Scientists beam entangled particles between drones paving way for quantum internet, media says
Sputnik news agency and radio 15:26 GMT 16.01.2021
The head of the team that performed the experiment is hopeful that similar quantum connections can be created at distances of over 300 km, via drones operating at high altitude. The quantum internet is a theoretical system of interconnected quantum computers that uses quantum signals to send information rather than radio waves.
A team of scientists from China's Nanjing University has made a quantum internet breakthrough by successfully sending entangled photons between a pair of drones hovering 1 km apart from each other, New Scientist reports.

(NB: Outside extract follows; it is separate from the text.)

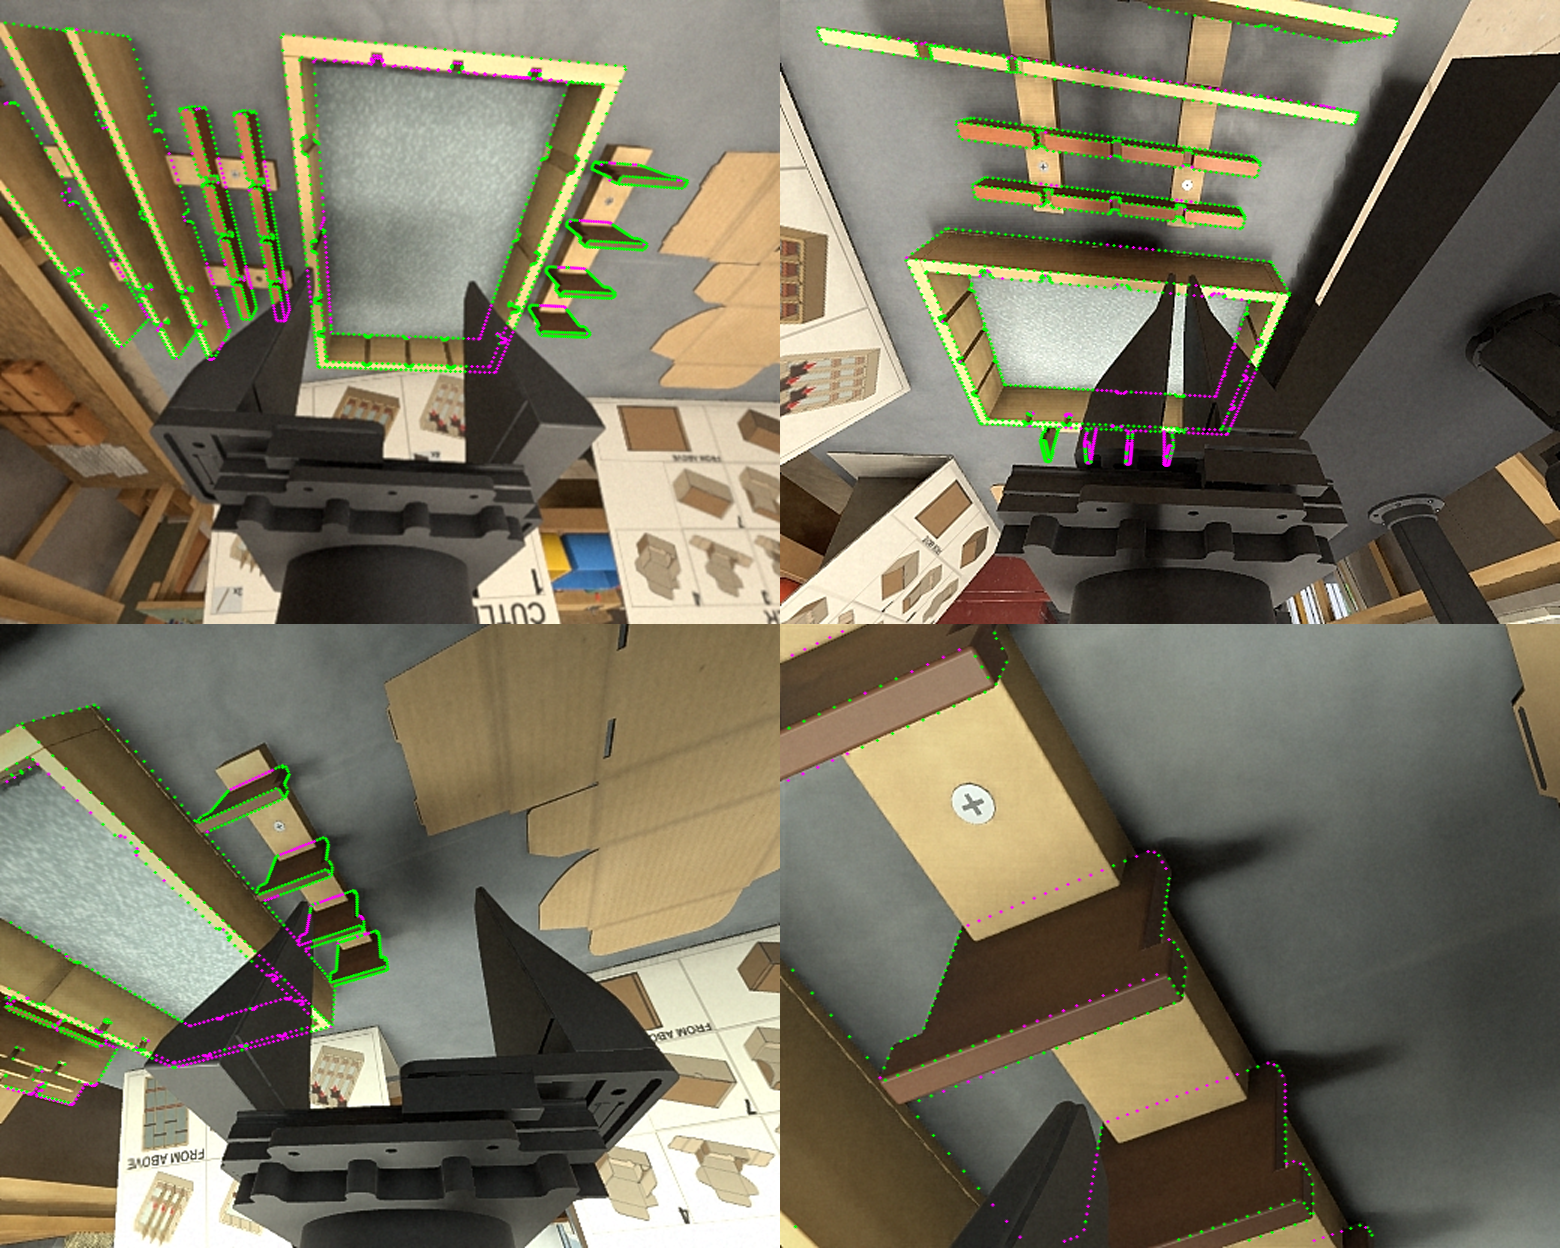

As the media outlet points out, while previous experiments have already confirmed that entangled photons can be transported "more than 1000 km in tests between a satellite and ground stations," the feat achieved by the team led by Zhenda Xie shows that such links can also be created "over shorter distances with relatively inexpensive hardware."
During the experiment in question, a pair of entangled photons was produced by "splitting a single photon with a crystal" with a laser installed on one of the drones.
While one of the photons was sent to a ground station, the other was relayed to the second drone, "with the particles being focused and steered through the relay drone by a short piece of fibre-optic cable." The state of both photons was monitored by the ground station, ensuring that both particles remained entangled.
Commenting on this development, Siddarth Joshi from the University of Bristol remarked that this could be an important step towards the creation of the quantum internet, and that drones could play a prominent role in its realisation.
"You’re driving around in your car and you want to maintain secure quantum communications, so you have these drones flying around behind you," he said.
Meanwhile, Xie is hopeful that "connections of over 300 km can be achieved by more advanced drones at high altitude," where they won't be hampered by weather and pollution, and that "smaller, more cost-effective drones could be produced for local connections," the media outlet adds.